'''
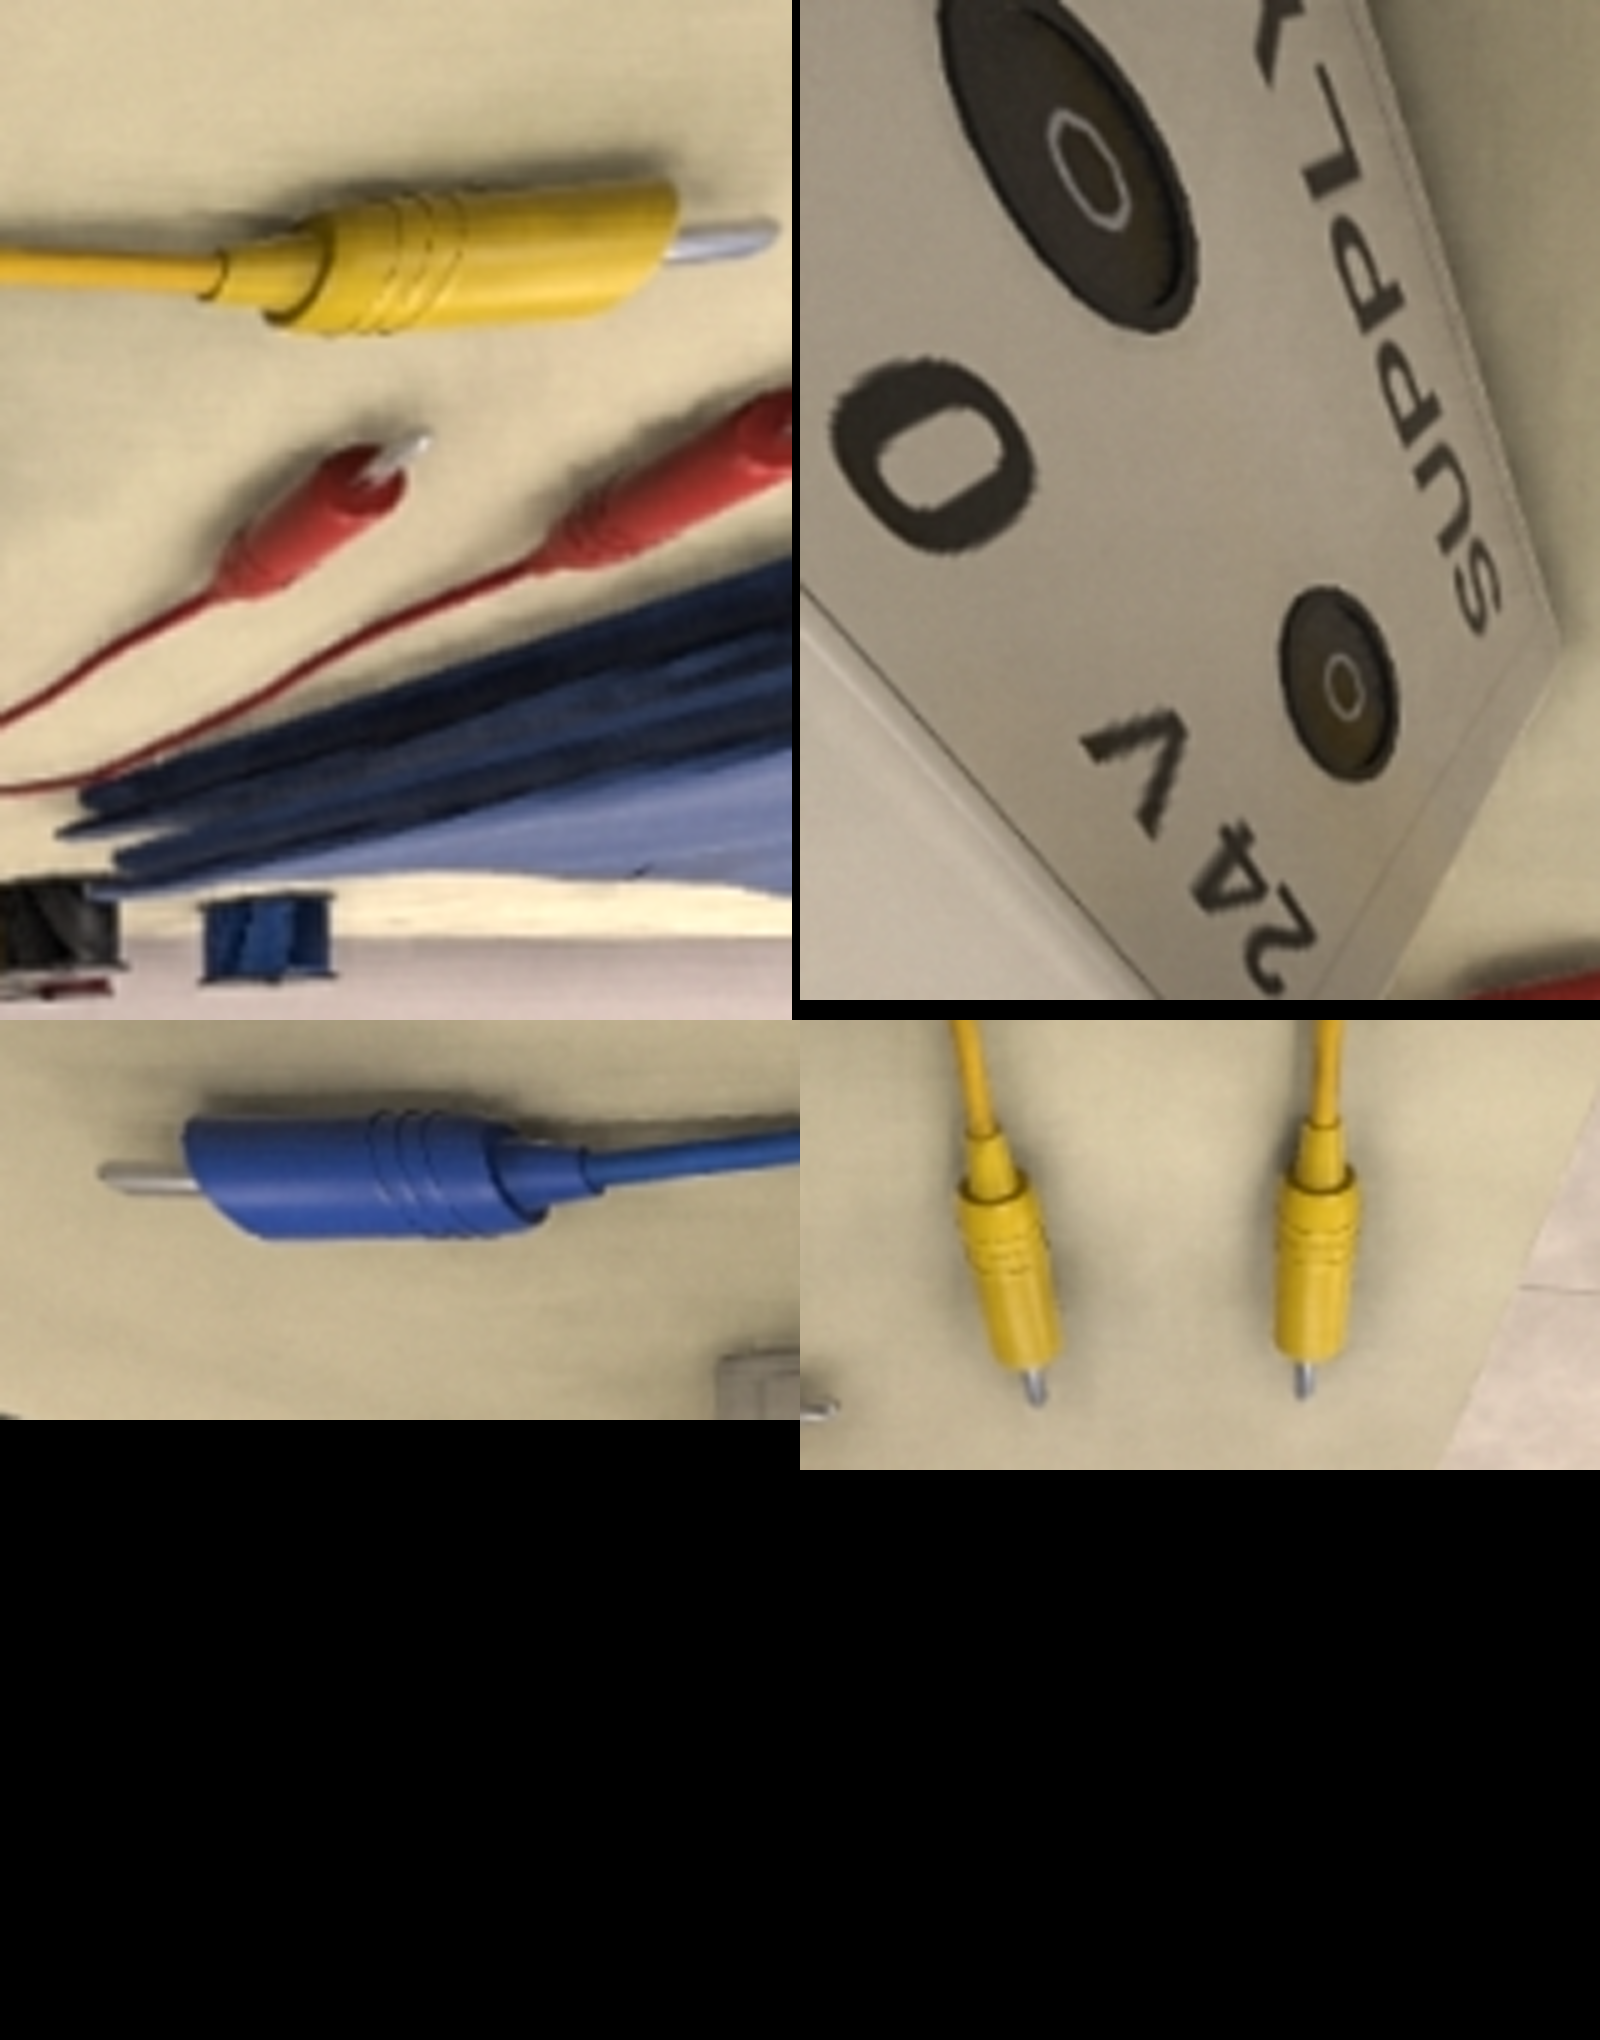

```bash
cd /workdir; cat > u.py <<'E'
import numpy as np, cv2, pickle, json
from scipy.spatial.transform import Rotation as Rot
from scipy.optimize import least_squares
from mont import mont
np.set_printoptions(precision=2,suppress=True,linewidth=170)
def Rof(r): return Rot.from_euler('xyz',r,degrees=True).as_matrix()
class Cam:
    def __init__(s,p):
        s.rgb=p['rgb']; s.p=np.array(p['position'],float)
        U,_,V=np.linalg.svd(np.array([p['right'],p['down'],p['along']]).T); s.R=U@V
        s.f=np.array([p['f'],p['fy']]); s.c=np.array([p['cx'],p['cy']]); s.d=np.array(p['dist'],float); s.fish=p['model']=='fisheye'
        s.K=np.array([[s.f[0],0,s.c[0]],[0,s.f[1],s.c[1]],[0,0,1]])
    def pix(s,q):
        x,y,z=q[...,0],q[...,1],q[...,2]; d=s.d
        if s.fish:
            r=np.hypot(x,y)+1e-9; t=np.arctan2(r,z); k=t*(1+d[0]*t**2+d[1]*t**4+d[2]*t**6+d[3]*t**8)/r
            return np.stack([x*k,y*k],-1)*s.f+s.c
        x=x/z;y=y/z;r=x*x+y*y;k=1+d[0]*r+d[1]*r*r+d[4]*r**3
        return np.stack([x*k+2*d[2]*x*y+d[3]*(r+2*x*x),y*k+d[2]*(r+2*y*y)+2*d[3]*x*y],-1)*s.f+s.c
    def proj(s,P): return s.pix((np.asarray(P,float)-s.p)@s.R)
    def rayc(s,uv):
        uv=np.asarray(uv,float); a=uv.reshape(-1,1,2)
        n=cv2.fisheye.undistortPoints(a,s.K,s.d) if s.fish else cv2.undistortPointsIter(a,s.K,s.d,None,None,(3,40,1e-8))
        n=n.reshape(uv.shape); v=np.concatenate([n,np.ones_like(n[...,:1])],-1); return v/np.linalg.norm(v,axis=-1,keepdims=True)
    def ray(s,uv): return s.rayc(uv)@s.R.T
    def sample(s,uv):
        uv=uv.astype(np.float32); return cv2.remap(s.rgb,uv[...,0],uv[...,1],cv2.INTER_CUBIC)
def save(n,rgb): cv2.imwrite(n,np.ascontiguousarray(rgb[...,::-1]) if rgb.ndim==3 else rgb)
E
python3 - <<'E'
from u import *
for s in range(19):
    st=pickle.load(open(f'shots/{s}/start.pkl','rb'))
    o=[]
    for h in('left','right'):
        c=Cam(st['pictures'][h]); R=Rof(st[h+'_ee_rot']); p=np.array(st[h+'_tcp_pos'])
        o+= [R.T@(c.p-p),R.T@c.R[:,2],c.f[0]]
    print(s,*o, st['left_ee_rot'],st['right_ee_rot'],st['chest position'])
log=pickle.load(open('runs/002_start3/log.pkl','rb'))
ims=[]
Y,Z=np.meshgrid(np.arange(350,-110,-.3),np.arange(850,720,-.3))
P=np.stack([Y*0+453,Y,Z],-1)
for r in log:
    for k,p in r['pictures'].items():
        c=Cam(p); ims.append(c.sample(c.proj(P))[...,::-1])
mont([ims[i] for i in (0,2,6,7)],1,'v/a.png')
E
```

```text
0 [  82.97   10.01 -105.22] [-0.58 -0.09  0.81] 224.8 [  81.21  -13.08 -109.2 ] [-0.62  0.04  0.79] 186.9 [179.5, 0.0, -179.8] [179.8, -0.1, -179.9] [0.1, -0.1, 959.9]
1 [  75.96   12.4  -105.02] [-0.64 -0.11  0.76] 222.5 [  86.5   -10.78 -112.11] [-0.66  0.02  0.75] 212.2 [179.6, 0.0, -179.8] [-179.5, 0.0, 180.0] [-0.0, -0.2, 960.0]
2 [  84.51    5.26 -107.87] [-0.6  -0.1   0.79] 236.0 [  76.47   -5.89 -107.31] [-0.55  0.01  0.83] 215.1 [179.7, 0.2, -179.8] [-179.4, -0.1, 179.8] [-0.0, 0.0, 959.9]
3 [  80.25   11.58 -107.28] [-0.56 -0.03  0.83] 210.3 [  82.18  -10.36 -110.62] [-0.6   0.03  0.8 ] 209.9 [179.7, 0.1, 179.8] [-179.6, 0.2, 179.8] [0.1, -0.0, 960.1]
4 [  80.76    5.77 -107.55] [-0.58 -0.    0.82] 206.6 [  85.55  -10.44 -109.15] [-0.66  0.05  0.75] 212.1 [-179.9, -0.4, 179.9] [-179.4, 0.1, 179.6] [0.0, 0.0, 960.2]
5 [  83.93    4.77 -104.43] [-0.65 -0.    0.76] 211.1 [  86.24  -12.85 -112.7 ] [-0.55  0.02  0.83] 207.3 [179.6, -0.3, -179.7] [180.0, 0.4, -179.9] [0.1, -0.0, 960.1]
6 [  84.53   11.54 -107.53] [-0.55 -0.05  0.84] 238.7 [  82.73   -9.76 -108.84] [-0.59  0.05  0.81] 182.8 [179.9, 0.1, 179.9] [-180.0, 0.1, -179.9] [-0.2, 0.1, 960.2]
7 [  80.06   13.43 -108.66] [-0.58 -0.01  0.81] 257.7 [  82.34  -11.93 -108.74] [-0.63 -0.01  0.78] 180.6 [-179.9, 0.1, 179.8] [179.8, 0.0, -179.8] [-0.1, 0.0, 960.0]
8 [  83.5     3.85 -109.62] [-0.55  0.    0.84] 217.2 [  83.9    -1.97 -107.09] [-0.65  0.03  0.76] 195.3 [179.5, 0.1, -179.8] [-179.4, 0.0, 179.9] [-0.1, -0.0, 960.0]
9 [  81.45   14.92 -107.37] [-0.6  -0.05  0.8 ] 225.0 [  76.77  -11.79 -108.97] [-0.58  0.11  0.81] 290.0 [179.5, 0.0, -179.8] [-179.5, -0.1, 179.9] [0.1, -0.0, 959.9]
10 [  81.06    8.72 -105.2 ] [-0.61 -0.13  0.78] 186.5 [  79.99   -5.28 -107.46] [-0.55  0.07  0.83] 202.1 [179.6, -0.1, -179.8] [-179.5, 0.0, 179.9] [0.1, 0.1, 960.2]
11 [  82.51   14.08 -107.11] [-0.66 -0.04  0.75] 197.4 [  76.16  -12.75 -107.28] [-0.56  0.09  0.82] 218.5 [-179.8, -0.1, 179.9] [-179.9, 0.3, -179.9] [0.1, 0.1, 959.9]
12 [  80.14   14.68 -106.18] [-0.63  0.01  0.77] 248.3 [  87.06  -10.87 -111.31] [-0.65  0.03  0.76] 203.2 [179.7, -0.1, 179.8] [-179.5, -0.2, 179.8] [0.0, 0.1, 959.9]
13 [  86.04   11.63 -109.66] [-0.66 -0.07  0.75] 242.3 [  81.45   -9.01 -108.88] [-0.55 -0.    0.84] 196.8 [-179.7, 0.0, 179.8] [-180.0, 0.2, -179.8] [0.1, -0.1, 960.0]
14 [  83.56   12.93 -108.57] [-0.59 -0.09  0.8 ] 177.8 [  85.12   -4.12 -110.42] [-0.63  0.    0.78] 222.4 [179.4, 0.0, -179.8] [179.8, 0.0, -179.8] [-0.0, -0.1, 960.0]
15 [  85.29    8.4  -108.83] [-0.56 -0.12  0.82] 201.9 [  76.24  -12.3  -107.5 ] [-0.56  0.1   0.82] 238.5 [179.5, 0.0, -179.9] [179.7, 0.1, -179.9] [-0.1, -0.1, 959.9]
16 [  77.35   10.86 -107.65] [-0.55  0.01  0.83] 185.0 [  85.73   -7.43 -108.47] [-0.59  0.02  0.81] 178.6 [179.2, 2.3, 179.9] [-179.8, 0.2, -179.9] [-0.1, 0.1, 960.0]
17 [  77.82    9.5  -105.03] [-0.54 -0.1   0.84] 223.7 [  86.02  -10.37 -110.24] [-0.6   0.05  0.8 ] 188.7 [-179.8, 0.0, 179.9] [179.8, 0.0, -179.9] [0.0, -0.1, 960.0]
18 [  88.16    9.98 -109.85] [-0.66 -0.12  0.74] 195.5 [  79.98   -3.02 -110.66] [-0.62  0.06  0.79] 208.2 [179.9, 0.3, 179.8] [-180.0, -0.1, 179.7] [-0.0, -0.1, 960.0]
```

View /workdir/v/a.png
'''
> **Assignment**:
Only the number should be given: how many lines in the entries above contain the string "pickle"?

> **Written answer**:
3